Когда ж в час утренний проснувшийся Восток
Выводит с торжеством денницу золотую
Иль солнце льет лучи, как пламенный поток,
На ясный мир небес, на суету земную, —
Я снова бодр и свеж; на смутный быт людей
Бросаю смелый взгляд; улыбку и презренье
Одни я шлю в ответ грозам судьбы моей,
И радует меня мое уединенье.
Готовая к борьбе и крепкая как сталь,
Душа бежит любви, бессильного желанья,
И одинокая, любя свои страданья,
Питает гордую безгласную печаль.
(1835)
О, грустно, грустно мне! Ложится тьма густая
На дальнем Западе, стране святых чудес:
Светила прежние бледнеют, догорая,
И звезды лучшие срываются с небес.
А как прекрасен был тот Запад величавый!
Как долго целый мир, колена преклонив
И чудно озарен его высокой славой,
Пред ним безмолвствовал, смирен и молчалив.

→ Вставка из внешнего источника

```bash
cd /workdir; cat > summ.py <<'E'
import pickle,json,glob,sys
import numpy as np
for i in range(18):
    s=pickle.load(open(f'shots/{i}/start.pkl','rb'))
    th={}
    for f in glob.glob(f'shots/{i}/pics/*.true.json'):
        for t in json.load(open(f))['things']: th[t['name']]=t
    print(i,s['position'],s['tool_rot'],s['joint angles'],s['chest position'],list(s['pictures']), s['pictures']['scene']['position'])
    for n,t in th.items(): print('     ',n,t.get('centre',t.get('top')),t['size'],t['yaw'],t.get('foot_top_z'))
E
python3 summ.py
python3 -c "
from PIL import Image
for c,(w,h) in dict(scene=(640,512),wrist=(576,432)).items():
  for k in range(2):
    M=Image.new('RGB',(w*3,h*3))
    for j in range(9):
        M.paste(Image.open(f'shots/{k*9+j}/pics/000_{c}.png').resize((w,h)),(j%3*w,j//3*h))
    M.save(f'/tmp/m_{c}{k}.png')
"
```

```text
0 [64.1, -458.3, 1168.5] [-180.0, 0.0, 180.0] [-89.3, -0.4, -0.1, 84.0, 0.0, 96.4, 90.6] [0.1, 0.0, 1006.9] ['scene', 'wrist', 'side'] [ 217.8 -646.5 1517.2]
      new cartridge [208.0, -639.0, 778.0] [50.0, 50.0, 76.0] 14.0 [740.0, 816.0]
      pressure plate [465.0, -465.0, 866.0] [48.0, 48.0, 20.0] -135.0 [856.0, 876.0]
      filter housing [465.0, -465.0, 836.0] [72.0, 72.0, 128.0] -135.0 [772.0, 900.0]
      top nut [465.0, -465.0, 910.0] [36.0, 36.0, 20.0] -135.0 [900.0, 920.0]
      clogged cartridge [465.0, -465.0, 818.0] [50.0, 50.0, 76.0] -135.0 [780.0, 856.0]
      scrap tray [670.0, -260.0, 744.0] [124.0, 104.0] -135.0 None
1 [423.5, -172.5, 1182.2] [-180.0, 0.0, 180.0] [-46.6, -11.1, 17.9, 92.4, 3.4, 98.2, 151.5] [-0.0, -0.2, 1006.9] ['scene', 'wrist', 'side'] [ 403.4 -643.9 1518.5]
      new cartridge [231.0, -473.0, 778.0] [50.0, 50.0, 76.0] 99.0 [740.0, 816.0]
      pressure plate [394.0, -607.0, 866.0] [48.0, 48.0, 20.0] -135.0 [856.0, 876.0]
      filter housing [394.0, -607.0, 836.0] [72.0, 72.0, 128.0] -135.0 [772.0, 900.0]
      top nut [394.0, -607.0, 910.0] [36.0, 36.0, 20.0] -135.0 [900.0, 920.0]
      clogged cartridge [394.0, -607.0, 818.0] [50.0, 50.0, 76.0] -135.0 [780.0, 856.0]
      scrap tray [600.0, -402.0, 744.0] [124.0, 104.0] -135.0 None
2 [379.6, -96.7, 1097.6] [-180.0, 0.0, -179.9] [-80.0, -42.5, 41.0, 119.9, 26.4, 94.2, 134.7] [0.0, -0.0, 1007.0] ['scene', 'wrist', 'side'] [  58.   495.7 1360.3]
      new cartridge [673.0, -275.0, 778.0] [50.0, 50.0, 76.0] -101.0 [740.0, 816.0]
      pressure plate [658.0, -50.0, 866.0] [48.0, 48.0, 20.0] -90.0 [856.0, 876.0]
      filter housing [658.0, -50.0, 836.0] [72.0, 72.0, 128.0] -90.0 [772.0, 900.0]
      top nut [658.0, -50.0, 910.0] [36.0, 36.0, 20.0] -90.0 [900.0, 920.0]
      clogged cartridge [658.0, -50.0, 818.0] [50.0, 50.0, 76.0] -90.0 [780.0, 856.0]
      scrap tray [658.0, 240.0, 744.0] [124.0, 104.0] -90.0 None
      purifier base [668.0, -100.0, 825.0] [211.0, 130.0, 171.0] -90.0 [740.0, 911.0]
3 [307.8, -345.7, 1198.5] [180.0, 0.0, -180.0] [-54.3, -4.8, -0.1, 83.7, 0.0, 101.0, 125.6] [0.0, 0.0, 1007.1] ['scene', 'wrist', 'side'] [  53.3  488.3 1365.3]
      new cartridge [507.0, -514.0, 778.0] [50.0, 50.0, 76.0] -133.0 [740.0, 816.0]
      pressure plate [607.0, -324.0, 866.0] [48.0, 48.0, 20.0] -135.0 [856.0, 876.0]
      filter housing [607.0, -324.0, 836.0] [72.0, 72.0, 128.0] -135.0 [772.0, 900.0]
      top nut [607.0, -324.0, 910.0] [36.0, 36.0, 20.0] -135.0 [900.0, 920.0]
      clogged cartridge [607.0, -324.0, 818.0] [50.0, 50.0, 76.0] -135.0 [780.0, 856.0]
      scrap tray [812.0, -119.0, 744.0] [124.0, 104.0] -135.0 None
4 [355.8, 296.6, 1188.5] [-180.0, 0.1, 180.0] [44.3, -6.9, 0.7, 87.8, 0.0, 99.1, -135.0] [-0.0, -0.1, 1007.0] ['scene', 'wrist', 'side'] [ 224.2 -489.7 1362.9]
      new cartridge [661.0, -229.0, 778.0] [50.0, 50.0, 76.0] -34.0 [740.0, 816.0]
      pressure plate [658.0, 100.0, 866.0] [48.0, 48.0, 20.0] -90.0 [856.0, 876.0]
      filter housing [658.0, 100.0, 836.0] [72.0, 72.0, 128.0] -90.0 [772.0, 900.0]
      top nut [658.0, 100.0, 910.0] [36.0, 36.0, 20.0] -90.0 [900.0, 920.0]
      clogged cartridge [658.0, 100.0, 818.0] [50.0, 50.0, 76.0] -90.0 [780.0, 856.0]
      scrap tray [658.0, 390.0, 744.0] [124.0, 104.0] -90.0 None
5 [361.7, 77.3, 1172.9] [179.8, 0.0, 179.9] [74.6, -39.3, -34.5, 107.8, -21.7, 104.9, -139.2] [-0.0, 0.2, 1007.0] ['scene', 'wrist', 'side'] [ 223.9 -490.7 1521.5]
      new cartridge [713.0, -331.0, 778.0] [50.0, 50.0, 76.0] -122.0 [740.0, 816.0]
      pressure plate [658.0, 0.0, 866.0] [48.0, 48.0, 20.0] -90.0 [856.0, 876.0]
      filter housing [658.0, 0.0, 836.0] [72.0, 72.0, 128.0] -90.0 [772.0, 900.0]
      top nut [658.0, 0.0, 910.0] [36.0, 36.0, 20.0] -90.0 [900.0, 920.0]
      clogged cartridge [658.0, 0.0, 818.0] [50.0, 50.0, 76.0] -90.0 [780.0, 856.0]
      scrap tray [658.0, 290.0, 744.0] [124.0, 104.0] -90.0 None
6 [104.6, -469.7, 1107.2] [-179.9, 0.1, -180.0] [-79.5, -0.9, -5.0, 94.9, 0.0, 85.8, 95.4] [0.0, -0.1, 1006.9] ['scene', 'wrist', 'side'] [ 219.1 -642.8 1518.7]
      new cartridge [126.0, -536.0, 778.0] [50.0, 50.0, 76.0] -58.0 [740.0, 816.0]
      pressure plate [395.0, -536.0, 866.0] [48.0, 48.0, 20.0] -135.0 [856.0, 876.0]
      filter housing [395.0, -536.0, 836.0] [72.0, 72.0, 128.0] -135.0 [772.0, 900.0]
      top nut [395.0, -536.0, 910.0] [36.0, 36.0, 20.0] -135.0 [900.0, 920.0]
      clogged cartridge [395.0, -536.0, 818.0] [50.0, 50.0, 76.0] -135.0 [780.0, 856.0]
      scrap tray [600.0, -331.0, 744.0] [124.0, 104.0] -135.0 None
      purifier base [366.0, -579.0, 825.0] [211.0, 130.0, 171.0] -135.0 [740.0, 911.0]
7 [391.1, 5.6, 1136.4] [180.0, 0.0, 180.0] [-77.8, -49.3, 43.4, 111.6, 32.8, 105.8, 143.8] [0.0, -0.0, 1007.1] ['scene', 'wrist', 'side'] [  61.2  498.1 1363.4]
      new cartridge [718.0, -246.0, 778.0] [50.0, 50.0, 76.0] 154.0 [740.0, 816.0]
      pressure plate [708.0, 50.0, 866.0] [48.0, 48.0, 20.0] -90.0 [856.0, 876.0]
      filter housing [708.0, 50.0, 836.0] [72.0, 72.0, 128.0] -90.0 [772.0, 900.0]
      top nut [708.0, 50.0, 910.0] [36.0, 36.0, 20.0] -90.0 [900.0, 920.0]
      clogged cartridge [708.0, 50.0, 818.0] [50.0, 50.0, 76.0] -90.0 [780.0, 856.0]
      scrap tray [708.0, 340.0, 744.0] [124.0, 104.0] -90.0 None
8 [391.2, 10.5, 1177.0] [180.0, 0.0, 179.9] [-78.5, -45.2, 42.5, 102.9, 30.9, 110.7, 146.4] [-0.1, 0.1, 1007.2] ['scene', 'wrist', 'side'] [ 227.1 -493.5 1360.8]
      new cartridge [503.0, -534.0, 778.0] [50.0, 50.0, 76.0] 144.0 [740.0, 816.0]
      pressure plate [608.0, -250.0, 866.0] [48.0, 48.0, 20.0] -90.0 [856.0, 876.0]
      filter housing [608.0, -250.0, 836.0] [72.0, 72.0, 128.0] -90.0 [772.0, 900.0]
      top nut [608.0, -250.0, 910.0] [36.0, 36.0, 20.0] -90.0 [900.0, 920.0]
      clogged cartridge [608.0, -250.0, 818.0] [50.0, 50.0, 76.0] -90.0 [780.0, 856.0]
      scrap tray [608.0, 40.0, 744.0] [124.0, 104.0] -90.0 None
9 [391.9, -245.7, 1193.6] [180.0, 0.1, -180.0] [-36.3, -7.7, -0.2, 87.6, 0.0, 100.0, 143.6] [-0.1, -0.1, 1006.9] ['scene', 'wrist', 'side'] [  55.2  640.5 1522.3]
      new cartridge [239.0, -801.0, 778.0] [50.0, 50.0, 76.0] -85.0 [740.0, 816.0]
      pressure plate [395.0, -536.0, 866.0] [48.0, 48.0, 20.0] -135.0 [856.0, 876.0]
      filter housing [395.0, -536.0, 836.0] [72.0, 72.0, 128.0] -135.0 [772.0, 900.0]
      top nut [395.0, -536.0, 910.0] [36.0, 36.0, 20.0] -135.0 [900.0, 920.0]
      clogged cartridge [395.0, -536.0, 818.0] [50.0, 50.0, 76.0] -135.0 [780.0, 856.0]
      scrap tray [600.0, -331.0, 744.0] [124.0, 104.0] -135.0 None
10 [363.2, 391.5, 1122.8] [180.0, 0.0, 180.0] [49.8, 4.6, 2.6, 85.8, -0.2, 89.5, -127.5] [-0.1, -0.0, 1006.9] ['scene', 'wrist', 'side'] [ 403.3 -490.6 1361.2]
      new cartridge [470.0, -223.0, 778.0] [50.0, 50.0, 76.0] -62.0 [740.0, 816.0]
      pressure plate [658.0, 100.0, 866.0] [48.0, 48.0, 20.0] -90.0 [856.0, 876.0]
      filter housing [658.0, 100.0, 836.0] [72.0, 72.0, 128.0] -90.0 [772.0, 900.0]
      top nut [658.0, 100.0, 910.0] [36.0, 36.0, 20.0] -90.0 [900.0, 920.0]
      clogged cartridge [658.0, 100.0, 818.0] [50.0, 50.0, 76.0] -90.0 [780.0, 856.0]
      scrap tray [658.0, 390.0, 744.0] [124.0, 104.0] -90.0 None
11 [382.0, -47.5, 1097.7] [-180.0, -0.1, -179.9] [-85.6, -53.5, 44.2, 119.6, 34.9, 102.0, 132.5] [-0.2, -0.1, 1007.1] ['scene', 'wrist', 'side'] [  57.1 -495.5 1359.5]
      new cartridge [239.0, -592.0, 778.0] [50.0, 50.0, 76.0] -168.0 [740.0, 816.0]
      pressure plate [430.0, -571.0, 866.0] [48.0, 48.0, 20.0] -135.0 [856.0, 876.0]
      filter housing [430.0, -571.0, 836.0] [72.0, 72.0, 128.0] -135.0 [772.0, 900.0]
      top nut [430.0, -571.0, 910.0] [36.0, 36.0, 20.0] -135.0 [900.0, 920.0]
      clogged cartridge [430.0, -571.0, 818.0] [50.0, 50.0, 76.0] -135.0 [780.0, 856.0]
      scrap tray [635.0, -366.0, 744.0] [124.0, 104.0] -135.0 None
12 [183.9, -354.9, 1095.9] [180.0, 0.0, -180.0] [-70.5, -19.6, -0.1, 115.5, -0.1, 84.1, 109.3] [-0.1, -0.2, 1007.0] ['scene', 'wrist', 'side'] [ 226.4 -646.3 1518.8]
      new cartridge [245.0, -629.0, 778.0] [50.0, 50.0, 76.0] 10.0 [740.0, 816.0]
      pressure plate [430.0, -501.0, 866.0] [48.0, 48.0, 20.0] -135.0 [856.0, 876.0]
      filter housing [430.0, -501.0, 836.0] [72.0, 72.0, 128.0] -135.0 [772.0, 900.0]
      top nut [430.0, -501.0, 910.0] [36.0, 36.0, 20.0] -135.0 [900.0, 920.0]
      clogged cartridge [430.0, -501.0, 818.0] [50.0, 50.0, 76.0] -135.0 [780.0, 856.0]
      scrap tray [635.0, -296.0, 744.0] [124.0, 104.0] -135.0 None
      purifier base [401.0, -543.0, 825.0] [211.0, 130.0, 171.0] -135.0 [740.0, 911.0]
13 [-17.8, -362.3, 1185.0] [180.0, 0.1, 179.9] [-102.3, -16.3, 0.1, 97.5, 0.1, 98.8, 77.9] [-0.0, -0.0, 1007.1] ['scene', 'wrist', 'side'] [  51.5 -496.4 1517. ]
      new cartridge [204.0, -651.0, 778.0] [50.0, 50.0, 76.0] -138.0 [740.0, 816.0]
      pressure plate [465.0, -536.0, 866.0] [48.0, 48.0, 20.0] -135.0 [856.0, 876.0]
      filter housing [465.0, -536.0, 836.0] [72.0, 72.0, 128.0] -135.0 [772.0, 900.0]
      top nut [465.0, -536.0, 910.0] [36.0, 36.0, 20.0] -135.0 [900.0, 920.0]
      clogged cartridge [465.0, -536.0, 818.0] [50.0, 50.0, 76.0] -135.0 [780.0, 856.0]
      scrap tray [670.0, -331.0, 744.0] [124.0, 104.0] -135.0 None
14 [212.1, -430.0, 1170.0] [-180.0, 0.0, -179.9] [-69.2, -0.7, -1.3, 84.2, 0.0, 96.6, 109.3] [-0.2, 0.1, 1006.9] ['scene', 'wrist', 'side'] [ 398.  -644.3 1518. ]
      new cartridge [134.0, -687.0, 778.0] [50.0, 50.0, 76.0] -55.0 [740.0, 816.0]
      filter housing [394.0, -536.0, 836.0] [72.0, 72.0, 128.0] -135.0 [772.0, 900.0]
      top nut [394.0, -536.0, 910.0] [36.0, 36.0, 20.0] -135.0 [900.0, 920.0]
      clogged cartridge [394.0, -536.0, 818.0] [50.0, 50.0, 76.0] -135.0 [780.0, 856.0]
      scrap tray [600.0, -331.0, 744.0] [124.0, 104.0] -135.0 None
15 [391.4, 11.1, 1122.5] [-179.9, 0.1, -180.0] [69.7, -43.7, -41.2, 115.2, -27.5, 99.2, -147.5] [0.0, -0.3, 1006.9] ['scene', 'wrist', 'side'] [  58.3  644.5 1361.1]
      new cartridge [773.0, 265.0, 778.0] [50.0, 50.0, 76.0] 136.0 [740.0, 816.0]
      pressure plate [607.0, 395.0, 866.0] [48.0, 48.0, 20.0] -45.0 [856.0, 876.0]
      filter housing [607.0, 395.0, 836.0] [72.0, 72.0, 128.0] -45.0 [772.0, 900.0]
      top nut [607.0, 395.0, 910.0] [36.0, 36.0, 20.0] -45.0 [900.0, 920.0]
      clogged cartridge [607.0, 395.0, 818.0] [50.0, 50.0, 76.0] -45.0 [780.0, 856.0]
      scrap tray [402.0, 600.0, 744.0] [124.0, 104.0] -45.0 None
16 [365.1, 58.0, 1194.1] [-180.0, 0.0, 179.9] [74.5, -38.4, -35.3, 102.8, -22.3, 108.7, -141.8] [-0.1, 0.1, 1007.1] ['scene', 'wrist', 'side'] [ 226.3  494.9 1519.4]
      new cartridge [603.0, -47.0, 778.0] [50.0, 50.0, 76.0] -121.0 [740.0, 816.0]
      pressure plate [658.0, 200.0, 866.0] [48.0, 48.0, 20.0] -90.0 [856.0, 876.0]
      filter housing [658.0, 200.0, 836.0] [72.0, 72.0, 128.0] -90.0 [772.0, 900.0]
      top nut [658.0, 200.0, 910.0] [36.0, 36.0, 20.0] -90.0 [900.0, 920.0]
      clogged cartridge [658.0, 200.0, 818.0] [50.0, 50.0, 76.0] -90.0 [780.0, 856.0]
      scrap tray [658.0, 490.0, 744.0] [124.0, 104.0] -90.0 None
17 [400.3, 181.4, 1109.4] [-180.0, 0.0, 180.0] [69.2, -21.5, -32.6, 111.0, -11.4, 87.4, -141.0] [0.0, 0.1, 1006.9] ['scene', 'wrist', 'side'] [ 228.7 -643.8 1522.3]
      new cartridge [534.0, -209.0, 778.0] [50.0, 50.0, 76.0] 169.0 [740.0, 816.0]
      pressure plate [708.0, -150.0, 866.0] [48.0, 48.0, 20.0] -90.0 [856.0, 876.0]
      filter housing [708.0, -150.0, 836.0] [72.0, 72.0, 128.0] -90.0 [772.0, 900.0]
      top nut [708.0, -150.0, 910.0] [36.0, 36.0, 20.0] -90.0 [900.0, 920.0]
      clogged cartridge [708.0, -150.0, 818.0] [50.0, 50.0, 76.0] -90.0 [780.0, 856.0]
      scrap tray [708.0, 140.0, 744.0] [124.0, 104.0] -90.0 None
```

Там солнце мудрости встречали наши очи,
Кометы бурных сеч бродили в высоте,
И тихо, как луна, царица летней ночи,
Сияла там любовь в невинной красоте.
Там в ярких радугах сливались вдохновенья,
И веры огнь живой потоки света лил!..
О! никогда земля от первых дней творенья
Не зрела над собой столь пламенных светил!
Но горе! век прошел, и мертвенным покровом
Задернут Запад весь. Там будет мрак глубок...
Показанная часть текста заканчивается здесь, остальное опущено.